2014 is shaping up to be a year for new standards. Last week I looked at the new SEO standards for press releases, now it is time to take a look at social media standards in the drug industry.
Many pharmaceutical companies have been hesitant to dip their toes in the social media pool due to lack of guidance on how to do so legally. Since the industry is bound by extremely strict rules and requirements, this anxiety is well founded.
Background
Pharmaceutical advertising is subject to tight joint regulation by the Food and Drug Administration (FDA) and the Federal Trade Commission (FTC).
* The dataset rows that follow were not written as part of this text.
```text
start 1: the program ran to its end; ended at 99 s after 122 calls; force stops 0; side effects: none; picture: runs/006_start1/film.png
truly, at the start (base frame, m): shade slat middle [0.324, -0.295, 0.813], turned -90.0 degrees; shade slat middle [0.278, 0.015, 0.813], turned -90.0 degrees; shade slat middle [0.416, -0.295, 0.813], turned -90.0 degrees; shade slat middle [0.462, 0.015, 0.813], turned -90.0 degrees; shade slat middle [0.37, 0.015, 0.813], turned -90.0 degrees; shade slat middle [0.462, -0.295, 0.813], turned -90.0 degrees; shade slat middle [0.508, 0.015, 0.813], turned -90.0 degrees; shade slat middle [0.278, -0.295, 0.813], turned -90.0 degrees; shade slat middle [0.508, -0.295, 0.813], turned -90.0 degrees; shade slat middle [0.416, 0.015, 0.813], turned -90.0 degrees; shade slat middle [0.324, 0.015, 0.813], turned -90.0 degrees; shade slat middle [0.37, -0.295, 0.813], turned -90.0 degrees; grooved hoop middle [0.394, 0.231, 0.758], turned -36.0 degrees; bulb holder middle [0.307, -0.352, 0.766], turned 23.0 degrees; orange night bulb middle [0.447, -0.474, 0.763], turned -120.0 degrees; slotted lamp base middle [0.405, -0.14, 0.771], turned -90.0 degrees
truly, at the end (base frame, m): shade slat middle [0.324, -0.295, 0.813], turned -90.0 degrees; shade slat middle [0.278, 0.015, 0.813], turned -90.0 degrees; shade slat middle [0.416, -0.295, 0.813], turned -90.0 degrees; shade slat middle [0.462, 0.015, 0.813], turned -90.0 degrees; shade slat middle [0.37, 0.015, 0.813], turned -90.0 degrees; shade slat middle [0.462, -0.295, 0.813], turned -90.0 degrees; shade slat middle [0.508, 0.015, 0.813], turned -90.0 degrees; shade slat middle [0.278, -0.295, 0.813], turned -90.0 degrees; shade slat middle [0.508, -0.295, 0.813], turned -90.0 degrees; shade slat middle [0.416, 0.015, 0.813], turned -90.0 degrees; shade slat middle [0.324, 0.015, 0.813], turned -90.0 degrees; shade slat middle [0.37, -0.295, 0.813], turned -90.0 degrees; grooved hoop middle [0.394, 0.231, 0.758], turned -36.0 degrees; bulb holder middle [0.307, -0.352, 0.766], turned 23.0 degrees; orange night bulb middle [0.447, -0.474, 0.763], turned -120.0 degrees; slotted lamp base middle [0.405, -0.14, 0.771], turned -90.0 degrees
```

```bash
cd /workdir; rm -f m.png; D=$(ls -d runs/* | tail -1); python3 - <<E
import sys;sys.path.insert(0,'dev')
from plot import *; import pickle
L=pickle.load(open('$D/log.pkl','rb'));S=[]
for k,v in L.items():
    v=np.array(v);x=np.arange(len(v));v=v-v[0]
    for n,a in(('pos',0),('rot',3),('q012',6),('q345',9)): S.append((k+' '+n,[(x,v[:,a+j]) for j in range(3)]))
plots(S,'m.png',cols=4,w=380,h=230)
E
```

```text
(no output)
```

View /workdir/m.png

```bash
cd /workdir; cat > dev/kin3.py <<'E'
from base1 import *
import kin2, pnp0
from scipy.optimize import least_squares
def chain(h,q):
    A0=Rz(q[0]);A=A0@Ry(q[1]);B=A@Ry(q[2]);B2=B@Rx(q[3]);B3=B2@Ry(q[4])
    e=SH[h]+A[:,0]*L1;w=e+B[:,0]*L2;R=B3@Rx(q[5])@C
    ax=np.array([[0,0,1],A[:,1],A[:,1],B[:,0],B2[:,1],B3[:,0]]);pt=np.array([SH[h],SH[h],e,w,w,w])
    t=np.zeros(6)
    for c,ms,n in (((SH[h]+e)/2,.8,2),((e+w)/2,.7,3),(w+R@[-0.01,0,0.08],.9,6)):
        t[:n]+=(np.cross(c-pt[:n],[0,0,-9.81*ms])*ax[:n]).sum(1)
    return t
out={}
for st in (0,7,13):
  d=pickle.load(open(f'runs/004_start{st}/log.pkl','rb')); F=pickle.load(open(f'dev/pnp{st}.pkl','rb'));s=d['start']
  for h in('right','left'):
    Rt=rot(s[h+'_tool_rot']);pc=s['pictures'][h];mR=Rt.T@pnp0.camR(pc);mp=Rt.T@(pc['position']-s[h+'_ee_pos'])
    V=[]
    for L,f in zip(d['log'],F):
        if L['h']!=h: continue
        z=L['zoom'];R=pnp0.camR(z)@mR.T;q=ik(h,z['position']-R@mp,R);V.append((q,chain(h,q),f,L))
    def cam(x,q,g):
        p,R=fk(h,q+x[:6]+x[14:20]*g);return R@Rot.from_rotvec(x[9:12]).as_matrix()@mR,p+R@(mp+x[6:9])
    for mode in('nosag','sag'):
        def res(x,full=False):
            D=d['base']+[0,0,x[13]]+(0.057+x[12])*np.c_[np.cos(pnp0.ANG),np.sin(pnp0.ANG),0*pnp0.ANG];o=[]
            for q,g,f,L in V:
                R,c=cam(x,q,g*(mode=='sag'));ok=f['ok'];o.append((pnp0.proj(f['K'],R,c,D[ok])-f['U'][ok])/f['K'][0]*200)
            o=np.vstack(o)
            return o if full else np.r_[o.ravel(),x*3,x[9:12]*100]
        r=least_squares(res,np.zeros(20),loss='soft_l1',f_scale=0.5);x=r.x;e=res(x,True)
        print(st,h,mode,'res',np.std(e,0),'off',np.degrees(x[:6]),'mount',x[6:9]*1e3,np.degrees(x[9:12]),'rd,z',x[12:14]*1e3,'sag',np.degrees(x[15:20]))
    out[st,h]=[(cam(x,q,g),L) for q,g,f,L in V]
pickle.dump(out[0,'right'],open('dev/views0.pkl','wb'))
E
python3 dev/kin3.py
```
All promotional materials must pass their regulations, which have no language concerning social media.
The Regulatory Affairs Professionals Society (RAPS) notes how these existing strictures dovetail (or don’t) with modern, online media:
Each advertisement must contain a variety of elements, including facts backed up by substantial and cited evidence, a full accounting of risks, a ‘fair balance’ of benefits and risks of the drug, the generic name of the drug, any serious warnings such as Black Box warnings and more.
The amount of information required, in other words, is extensive.
So how are companies to marry the extensive information requirements of traditional advertising, like television and print media, with emerging social media platforms used by billions? Take Twitter’s 140-character limit, for example: Could a company compose even a single tweet that contained all the elements required by FDA? Should it even try?
At stake is nothing less than access to consumers in the new media environment, one in which those consumers are increasingly eschewing television and magazines for YouTube and Facebook.
The FDA repeatedly has confirmed that a full guidance document on social media — one required within two years by The Food and Drug Administration Safety and Innovation Act (FDASIA) of 2012 — is on track for release in July of this year. Source: (http://www.pharmawatchdogs.com) Of course, that is still six months out, if it is released on time. In the meantime, a week ago the FDA released a preliminary guidance document, Fulfilling Regulatory Requirements for Postmarketing Submissions of Interactive Promotional Media for Prescription Human and Animal Drugs and Biologics. It primarily cover the thorny issue of how companies can submit their materials for FDA review.
Let’s look at the important bits.
Third-Party Content
In the draft the FDA notes that companies are generally not responsible for the following types of third-party content:
- ‘Truly independent content’ defined as content not produced or solicited by the company in question.
- Content published on websites financially supported by the company, but over which the company has no editorial control.
- Material found on third-party websites that is not directed by the company, and as long as the company has no influence or control over the website on which those materials appear.
Reporting requirements
Real-time media poses a distinct challenge when it comes to reporting, but a manageable one now that there are guidelines on how to do so. For example, a company using Twitter now must submit information to the FDA on a monthly basis, including a listing of all websites involved. According to the new guidelines, the URLs to the firm’s social media accounts would be sufficient as long as access to the sites remains unrestricted. Notably, no screenshots of conversations will be required. Here are the high points:
- Sites controlled by third parties on behalf of the company are subject to the same monthly reporting schedule noted above.
- The FDA requires notification ‘on the first day the firm ceases to be active on a site.’
- If a site is restricted, the firm’s monthly reporting should include screenshots or other visual representations of the interactions there.
More to come
It looks like social media, or as the FDA calls it, “interactive promotional media,” is getting recognition as a legitimate channel. Thanks to this draft, pharma companies now have a framework within which they can begin to explore the vibrant digital ecosystem. From disease awareness to promotion of new products, the possibilities are extensive. I feel safe in saying that pharma’s engagement on social platforms will be a much-discussed subject.
In the meantime it would behoove members of the pharma industry to become familiar with the new rules.